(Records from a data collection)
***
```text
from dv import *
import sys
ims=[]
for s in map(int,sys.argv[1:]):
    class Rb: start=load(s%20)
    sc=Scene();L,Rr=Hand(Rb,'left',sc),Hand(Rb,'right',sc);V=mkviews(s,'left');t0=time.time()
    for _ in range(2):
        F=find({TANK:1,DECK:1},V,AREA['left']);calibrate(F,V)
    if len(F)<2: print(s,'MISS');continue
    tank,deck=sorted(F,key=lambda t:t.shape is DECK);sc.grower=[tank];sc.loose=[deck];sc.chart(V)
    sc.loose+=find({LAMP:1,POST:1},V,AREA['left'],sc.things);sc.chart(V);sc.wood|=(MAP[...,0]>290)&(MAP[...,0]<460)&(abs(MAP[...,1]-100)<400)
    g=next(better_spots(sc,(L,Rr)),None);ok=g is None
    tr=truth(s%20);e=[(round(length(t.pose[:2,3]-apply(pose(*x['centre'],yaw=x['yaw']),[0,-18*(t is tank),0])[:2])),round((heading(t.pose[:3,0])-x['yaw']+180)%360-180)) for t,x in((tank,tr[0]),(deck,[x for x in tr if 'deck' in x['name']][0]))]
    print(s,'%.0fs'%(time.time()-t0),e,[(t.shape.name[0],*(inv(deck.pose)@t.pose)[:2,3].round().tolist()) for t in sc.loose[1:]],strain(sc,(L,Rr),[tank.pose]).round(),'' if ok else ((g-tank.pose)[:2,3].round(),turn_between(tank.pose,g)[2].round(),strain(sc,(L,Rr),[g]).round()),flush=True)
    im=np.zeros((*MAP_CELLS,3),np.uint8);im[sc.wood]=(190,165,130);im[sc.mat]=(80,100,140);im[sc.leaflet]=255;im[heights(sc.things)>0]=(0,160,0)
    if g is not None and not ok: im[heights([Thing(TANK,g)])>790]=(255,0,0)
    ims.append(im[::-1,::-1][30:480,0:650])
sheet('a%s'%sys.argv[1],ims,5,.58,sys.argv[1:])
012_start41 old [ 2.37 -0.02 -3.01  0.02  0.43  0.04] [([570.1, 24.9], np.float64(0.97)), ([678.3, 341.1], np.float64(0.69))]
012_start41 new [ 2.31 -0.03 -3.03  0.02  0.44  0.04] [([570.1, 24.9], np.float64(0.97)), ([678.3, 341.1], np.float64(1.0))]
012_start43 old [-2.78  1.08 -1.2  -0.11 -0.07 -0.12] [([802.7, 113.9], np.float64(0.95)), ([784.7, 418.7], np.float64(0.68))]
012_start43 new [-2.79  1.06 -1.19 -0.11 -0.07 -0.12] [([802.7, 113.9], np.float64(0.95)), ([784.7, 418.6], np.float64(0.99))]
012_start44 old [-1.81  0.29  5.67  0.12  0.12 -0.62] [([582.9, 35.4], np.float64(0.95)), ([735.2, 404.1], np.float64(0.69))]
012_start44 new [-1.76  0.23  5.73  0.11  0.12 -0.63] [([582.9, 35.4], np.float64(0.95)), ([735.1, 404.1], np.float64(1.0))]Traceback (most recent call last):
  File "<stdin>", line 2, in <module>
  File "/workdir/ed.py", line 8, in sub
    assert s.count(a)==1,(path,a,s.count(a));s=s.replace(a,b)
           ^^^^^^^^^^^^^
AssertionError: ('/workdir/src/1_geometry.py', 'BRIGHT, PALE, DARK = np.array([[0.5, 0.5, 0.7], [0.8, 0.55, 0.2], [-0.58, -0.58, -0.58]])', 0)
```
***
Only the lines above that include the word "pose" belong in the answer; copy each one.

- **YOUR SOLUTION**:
    tr=truth(s%20);e=[(round(length(t.pose[:2,3]-apply(pose(*x['centre'],yaw=x['yaw']),[0,-18*(t is tank),0])[:2])),round((heading(t.pose[:3,0])-x['yaw']+180)%360-180)) for t,x in((tank,tr[0]),(deck,[x for x in tr if 'deck' in x['name']][0]))]
    print(s,'%.0fs'%(time.time()-t0),e,[(t.shape.name[0],*(inv(deck.pose)@t.pose)[:2,3].round().tolist()) for t in sc.loose[1:]],strain(sc,(L,Rr),[tank.pose]).round(),'' if ok else ((g-tank.pose)[:2,3].round(),turn_between(tank.pose,g)[2].round(),strain(sc,(L,Rr),[g]).round()),flush=True)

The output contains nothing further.